Perceptually Inspired Methods for Naturally Navigating Virtual Worlds
Tuesday 13 December | 14:15-18:00 | Room S226
In recent years many advances have enabled users to naturally navigate large-scale graphical worlds. The entertainment industry is increasingly providing visual and body-based cues to users to increase the natural feel of their navigational experience. So far, however, none of the existing solutions fully support the most natural locomotion through virtual worlds. Techniques and technologies which have the advantage of insights into human perceptual sensitivity thus have to be considered. In this context, by far the most natural way to move through the real world is via a full body experience where we receive sensory stimulation to all of our senses, for example when walking, running, biking or driving. With some exciting technological advances, people are now beginning to get this same full body sensory experience when navigating computer-generated, three-dimensional environments. Enabling an active and dynamic ability to navigate large-scale virtual scenes is of great interest for many 3D applications demanding locomotion, such as video games, edutainment, simulation, rehabilitation, military, tourism or architecture. Today it is still mostly impossible to freely move through computer generated environments in exactly the same way as the real world. Unnatural and artificial approaches are instead applied, providing only the visual sensation of self-motion. Computer graphics environments were initially restricted to visual displays combined with interaction devices - for example the joystick or mouse - providing often unnatural inputs to generate self-motion. Today, more and more interaction devices like Nintendo Wii, Microsoft Kinect or Sony EyeToy enable intuitive and natural interaction. In this context many research groups are investigating natural, multimodal methods of generating self-motion in virtual worlds based on such consumer hardware.
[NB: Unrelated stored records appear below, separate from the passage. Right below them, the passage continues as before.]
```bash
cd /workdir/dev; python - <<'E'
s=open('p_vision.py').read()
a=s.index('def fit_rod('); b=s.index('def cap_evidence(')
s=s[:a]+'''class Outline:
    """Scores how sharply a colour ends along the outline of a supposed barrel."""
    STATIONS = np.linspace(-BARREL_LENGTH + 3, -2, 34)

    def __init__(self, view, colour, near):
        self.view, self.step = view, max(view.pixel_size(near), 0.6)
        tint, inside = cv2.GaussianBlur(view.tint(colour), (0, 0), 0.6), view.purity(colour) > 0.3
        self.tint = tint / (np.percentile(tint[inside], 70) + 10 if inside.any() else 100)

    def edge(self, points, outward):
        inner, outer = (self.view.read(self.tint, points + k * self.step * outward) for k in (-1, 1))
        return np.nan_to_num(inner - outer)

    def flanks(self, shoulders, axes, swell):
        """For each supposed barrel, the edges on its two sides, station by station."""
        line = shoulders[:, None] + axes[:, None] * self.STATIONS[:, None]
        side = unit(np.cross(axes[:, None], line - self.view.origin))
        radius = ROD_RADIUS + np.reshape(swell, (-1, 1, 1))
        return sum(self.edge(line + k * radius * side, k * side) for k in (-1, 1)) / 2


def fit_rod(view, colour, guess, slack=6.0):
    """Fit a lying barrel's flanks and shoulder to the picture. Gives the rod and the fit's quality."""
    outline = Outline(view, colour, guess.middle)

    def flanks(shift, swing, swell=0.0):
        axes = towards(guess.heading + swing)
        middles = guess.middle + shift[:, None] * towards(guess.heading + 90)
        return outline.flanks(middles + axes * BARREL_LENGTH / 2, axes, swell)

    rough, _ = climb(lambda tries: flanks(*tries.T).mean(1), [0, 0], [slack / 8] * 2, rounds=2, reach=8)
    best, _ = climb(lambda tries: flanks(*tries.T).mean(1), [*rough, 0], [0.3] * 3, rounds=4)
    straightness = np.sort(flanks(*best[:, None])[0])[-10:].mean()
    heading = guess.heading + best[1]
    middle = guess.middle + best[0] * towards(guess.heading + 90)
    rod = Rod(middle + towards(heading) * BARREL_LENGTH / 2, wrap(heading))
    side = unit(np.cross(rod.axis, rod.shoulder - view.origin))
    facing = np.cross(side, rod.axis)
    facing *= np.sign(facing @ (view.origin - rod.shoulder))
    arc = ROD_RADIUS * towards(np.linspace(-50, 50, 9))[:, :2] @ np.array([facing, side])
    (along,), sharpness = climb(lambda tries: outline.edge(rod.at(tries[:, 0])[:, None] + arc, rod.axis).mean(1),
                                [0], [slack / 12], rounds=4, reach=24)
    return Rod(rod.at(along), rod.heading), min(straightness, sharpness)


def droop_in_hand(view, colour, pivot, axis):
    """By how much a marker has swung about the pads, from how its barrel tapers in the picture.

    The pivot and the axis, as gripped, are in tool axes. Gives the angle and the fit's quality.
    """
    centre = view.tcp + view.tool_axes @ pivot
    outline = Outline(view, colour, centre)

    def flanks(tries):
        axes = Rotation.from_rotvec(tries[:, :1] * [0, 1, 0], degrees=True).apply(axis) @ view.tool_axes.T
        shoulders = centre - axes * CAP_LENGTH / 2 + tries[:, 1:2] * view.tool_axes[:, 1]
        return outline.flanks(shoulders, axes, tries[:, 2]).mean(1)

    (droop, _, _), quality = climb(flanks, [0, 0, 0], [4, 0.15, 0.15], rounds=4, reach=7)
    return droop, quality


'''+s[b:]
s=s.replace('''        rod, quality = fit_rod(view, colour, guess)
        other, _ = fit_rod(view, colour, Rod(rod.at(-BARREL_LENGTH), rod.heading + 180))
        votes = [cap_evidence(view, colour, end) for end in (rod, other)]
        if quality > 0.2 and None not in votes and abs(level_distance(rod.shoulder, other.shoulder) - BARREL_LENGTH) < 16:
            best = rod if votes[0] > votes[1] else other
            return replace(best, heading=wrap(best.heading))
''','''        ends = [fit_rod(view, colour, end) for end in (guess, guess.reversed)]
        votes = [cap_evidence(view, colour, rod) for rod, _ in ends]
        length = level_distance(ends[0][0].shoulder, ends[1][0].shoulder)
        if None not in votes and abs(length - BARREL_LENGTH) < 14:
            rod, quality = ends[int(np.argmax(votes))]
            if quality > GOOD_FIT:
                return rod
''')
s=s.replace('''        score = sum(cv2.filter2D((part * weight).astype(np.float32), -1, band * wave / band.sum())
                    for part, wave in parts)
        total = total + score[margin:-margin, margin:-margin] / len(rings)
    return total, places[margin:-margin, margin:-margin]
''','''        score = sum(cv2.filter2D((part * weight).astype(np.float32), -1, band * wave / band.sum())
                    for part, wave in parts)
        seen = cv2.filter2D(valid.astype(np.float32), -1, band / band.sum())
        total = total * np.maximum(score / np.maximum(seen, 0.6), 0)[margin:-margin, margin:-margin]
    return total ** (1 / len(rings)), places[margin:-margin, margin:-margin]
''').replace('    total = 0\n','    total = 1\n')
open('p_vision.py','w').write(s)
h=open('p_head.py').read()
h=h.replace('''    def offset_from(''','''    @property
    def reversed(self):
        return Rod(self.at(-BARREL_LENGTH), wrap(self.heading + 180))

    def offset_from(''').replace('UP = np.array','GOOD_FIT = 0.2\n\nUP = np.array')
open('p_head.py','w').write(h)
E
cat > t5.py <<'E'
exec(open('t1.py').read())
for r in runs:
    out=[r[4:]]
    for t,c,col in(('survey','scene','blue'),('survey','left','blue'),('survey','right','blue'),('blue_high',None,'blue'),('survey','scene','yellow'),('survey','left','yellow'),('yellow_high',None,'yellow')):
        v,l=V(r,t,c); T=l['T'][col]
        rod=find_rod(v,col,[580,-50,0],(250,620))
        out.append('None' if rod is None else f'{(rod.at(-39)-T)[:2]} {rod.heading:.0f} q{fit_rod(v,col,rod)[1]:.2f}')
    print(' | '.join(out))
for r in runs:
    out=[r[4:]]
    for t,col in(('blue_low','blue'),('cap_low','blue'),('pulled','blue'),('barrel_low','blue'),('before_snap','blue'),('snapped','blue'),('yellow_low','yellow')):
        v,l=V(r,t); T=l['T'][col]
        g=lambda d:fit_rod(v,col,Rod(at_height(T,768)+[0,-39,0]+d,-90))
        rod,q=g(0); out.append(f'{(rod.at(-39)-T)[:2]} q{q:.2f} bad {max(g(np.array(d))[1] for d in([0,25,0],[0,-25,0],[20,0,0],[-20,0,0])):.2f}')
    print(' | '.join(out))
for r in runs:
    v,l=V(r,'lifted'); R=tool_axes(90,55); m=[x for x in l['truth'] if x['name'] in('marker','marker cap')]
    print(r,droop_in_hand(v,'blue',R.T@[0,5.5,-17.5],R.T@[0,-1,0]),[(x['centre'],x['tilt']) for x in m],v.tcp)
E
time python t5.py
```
The course is aimed at scientific researchers as well as developers of interactive applications who would benefit from intuitive and natural exploration concepts.
The course is for participants with backgrounds in at least one of the following disciplines: computer graphics, entertainment psychology, augmented reality and virtual reality.
14:15-14:45 Frank Steinicke: Introduction and Basics
14:45-15:30 Betty Mohler: Hardware-Based Walking Simulators
The course will be organized by Frank Steinicke, Professor and Head of the Immersive Media Group at the Department of Computer Science and Human Computer Media at the University of Würzburg.
He has given several lectures and courses about computer graphics, human-computer interaction (HCI), virtual reality and locomotion. He is co-editor of the Springer book Human Walking in Virtual Environments, which will be published next year.
Frank Steinicke is a member of several International Program Committees and is Principal Investigator of international research grants including the interdisciplinary project LOCUI (Virtual Locomotion User Interfaces), funded by the German Research Foundation.
Anatole Lecuyer is a research scientist at the French National Research Institute for Computer Science and Control (INRIA), in Rennes, since 2002. He received his PhD in computer science from the University of Paris XI, 2001. His main research interests include virtual reality, 3D interaction, haptic interaction and brain-computer interfaces. He is an expert in virtual reality for the European Commission and the French National Research Agency. Lecuyer has been the member of International Program Committees of major international conferences (World Haptics, Eurohaptics, IEEE 3DUI, ACM Symposium on Virtual Reality Software and Technology, IPT-Eurographics Symposium on Virtual Environments) and an organizer of courses and workshops in major Virtual Reality (VR) events like IEEE VR and Eurohaptics. Anatole Lecuyer is associate editor of the ACM Transactions on Applied Perception. He is the principle investigator of several national and international grants, including the European Project Natural Interactive Walking and the French projects OpenViBE1 and OpenViBE2.
Betty Mohler is currently a post-doctoral fellow and group leader of the Perception and Action in Virtual Environments at the Max Planck Institute for Biological Cybernetics (Tuebingen, Germany). She graduated with a PhD in Computer Science from the University of Utah in January 2007. She worked in the Perception and Computer Graphics research group under her advisors Dr. Bill Thompson and Dr. Sarah H. Creem-Regehr. Her research interests include computer graphics, space perception, and locomotion in immersive virtual environments. She received her BSc in Computer Science in May 2001 at Millersville University, under the supervision of Dr. Roger Webster. Betty Mohler is involved in several national and international grants.